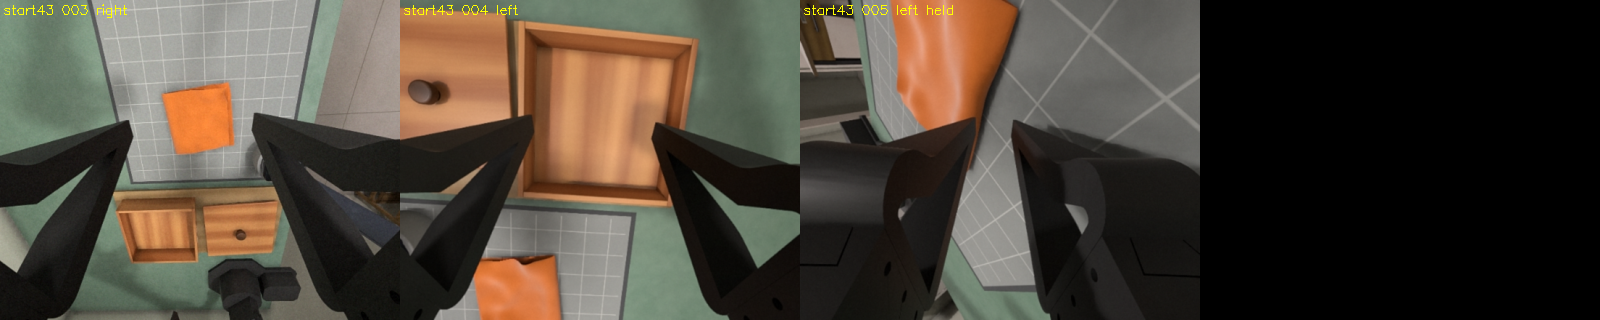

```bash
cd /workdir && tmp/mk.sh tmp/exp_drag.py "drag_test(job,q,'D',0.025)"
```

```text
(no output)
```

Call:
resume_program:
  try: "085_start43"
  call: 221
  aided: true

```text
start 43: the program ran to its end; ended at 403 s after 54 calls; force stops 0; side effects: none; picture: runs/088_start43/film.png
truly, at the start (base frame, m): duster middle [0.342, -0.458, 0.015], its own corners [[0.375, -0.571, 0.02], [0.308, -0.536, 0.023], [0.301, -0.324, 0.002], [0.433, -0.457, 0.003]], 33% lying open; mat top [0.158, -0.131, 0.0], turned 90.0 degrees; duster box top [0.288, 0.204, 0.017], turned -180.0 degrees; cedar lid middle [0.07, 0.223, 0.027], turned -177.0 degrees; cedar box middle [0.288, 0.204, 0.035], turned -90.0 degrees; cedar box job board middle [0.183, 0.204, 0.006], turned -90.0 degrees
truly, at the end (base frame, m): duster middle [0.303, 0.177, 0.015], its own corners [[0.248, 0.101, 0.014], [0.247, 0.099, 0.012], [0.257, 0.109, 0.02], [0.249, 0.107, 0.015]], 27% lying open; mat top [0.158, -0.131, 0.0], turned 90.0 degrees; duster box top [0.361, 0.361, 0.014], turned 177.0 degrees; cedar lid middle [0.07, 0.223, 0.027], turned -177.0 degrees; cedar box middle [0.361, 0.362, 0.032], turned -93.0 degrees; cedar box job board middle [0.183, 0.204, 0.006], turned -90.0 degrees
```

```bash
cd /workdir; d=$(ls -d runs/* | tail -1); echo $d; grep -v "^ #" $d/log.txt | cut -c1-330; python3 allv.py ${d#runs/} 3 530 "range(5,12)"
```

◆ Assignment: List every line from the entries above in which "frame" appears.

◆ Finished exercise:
truly, at the start (base frame, m): duster middle [0.342, -0.458, 0.015], its own corners [[0.375, -0.571, 0.02], [0.308, -0.536, 0.023], [0.301, -0.324, 0.002], [0.433, -0.457, 0.003]], 33% lying open; mat top [0.158, -0.131, 0.0], turned 90.0 degrees; duster box top [0.288, 0.204, 0.017], turned -180.0 degrees; cedar lid middle [0.07, 0.223, 0.027], turned -177.0 degrees; cedar box middle [0.288, 0.204, 0.035], turned -90.0 degrees; cedar box job board middle [0.183, 0.204, 0.006], turned -90.0 degrees
truly, at the end (base frame, m): duster middle [0.303, 0.177, 0.015], its own corners [[0.248, 0.101, 0.014], [0.247, 0.099, 0.012], [0.257, 0.109, 0.02], [0.249, 0.107, 0.015]], 27% lying open; mat top [0.158, -0.131, 0.0], turned 90.0 degrees; duster box top [0.361, 0.361, 0.014], turned 177.0 degrees; cedar lid middle [0.07, 0.223, 0.027], turned -177.0 degrees; cedar box middle [0.361, 0.362, 0.032], turned -93.0 degrees; cedar box job board middle [0.183, 0.204, 0.006], turned -90.0 degrees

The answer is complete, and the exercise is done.